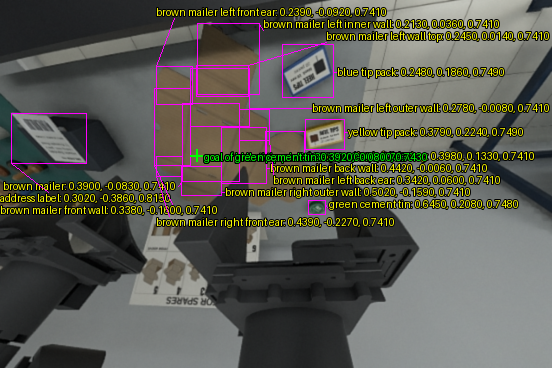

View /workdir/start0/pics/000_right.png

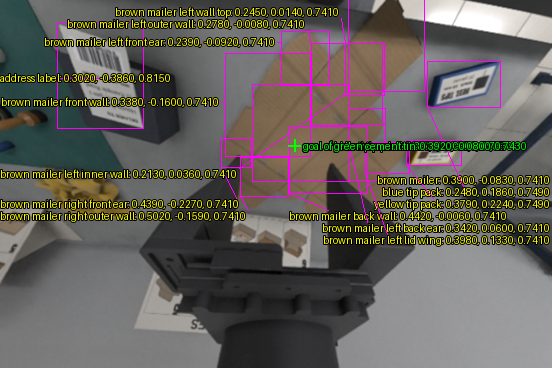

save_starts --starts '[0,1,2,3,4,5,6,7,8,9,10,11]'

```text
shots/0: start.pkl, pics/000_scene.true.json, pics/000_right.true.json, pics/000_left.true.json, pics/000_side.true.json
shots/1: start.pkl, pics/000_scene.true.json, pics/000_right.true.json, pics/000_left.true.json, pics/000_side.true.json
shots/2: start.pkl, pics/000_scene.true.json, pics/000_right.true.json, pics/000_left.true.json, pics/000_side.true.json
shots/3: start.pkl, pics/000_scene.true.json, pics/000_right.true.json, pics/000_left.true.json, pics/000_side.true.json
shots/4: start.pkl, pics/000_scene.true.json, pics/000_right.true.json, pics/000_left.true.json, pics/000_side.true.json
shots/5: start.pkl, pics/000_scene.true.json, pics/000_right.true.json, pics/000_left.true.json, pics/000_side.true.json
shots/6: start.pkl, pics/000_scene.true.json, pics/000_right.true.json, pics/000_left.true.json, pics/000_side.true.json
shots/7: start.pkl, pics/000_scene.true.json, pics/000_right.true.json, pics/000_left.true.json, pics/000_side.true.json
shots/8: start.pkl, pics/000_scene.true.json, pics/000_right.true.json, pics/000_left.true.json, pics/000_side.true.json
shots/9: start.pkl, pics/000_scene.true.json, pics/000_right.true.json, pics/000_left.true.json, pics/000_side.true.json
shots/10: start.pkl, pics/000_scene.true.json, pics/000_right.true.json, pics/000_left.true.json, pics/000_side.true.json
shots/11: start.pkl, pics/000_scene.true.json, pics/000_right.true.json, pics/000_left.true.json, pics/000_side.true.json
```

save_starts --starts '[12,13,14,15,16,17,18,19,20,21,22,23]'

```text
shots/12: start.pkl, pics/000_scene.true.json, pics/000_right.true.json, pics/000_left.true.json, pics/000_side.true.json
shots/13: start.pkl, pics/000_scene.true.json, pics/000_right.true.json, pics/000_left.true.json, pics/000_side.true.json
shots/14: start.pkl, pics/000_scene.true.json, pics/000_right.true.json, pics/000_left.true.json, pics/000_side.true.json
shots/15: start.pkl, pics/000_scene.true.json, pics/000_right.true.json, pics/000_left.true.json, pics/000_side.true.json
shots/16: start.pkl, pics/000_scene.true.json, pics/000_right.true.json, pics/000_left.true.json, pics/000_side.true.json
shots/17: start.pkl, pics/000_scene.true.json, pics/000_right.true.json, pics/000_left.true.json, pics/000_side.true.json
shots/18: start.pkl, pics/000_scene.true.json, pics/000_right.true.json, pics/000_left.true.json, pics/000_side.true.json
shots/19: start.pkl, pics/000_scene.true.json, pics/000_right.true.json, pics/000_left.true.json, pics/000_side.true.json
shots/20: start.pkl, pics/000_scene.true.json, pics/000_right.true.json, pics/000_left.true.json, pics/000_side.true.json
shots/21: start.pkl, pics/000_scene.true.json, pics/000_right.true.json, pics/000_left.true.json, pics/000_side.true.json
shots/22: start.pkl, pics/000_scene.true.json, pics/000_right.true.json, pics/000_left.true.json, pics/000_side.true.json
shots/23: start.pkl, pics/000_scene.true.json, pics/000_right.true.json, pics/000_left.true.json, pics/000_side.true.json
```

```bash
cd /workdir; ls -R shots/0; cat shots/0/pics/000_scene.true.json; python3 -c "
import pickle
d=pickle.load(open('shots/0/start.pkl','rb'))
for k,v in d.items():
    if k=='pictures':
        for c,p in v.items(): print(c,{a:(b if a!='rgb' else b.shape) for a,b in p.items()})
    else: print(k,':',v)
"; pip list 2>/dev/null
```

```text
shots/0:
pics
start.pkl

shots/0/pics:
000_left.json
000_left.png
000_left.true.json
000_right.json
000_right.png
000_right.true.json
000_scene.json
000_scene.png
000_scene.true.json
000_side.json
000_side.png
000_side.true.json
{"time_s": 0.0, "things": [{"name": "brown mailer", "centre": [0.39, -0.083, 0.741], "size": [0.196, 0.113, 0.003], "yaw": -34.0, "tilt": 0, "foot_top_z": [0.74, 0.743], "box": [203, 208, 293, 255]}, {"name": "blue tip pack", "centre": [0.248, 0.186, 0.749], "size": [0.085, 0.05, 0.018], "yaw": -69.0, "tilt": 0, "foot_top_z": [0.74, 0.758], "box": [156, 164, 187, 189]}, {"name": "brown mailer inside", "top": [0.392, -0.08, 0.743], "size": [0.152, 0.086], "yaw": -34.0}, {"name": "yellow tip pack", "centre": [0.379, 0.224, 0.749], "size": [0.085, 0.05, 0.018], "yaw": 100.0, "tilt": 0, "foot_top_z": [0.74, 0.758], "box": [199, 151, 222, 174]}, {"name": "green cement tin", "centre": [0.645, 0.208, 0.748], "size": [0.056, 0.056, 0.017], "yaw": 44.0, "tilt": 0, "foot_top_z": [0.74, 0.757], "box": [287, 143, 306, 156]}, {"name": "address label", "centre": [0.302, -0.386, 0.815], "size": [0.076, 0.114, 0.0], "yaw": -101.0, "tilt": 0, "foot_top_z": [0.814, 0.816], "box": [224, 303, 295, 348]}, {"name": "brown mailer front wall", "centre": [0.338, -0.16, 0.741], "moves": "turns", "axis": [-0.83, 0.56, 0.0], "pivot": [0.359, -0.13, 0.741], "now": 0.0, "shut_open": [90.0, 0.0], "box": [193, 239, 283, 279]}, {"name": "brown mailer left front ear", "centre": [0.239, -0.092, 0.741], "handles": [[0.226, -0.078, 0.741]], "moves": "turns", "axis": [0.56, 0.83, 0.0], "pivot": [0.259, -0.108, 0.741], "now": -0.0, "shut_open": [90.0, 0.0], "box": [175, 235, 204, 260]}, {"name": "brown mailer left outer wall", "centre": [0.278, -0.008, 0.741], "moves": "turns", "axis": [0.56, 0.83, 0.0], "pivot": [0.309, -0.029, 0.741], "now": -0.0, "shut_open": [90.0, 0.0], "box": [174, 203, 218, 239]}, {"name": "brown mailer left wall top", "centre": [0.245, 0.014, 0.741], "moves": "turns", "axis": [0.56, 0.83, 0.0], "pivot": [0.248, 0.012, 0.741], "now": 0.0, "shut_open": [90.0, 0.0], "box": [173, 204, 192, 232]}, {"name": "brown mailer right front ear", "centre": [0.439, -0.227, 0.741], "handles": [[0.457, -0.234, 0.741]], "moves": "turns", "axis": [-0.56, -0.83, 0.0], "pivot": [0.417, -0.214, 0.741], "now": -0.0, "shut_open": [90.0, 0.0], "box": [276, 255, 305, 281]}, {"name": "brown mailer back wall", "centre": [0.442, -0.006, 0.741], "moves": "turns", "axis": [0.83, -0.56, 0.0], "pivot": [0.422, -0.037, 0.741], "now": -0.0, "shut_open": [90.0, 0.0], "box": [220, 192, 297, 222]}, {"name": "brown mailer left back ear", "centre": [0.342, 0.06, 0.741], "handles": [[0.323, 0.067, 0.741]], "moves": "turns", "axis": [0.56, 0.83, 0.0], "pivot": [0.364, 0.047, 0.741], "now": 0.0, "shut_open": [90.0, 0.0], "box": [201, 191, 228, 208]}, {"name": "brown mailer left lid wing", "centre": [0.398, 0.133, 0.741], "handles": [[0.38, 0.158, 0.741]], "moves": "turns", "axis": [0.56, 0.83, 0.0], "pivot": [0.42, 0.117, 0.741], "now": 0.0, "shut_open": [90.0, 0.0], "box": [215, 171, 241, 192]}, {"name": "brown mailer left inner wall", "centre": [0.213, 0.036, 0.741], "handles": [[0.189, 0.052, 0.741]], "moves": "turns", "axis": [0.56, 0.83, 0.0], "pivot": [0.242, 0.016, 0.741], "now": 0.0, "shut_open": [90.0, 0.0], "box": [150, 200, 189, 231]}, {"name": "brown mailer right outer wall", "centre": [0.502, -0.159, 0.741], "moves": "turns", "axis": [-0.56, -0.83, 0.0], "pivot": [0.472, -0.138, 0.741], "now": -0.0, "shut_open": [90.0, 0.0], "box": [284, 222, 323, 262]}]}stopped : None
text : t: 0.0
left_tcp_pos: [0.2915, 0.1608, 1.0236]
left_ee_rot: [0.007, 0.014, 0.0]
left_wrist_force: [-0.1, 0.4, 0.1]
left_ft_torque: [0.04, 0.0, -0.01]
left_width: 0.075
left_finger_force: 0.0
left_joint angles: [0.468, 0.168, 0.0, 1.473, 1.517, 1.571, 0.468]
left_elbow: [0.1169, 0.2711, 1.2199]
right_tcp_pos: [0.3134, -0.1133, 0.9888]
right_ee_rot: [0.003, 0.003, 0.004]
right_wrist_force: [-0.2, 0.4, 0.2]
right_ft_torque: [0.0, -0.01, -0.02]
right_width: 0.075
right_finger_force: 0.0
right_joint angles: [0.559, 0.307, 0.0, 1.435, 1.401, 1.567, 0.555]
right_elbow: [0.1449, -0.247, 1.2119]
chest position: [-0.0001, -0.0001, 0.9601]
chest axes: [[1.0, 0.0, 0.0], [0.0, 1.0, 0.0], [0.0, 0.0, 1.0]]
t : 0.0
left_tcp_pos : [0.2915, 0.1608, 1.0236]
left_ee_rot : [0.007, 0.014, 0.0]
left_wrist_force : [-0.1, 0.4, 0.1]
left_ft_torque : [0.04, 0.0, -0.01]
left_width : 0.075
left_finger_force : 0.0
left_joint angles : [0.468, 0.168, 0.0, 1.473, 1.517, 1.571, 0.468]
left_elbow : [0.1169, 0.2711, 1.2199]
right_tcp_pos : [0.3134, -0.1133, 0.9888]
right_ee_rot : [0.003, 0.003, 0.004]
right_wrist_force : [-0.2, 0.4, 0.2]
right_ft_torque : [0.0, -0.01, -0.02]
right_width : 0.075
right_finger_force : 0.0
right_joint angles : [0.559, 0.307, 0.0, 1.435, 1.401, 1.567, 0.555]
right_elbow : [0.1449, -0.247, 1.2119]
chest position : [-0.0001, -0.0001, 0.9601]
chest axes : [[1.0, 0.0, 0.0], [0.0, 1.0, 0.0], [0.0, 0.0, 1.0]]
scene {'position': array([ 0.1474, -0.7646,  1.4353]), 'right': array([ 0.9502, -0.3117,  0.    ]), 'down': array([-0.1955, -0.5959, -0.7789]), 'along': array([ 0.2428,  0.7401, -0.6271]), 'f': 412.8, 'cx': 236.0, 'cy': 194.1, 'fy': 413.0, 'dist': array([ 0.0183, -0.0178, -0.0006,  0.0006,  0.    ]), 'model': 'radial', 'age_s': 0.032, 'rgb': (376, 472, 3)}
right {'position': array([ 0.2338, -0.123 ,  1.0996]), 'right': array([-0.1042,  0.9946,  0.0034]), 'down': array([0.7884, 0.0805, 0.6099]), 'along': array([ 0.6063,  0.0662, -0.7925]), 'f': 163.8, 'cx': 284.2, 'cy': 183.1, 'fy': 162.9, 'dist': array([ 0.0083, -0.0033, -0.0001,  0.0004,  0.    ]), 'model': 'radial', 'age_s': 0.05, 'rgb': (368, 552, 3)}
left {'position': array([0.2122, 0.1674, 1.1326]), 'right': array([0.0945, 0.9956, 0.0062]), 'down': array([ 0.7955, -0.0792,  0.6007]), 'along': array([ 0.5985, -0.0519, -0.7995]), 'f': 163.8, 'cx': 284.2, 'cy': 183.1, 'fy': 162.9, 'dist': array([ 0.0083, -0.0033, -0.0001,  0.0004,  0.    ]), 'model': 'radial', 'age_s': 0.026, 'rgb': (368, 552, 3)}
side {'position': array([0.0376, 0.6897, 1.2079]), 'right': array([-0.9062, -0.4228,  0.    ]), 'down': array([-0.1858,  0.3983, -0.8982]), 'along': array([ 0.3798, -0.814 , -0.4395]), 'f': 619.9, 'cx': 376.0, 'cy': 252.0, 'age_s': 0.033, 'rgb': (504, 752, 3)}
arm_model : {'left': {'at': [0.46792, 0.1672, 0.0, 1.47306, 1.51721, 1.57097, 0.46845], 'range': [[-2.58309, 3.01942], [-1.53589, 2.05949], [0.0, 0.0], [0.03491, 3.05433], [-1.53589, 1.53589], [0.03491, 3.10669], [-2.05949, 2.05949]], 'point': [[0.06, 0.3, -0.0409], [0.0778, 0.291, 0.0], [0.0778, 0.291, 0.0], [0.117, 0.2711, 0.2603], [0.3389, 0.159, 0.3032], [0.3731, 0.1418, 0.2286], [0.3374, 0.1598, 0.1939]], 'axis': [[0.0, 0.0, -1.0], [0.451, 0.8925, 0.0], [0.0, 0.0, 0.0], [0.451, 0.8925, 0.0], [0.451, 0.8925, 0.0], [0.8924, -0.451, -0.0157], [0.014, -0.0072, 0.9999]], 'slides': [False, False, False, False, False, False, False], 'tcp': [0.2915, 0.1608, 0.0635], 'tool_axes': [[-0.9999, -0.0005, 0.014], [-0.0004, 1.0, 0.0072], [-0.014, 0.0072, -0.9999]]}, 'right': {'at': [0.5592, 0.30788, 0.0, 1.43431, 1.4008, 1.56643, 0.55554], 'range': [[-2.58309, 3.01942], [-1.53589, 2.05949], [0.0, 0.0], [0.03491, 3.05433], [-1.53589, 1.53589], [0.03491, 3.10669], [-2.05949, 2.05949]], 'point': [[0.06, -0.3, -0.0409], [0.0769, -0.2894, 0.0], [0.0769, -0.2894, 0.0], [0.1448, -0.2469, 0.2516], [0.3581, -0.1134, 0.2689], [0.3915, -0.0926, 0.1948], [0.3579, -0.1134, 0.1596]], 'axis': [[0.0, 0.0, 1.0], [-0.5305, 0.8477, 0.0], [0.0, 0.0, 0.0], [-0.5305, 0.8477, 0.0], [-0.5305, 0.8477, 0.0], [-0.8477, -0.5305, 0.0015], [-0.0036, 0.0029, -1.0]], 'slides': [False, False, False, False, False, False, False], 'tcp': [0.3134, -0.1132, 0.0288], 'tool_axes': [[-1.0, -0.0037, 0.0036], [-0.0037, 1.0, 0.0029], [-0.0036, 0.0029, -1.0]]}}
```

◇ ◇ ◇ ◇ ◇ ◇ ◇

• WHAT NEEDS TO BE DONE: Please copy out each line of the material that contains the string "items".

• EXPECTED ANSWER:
for k,v in d.items():
        for c,p in v.items(): print(c,{a:(b if a!='rgb' else b.shape) for a,b in p.items()})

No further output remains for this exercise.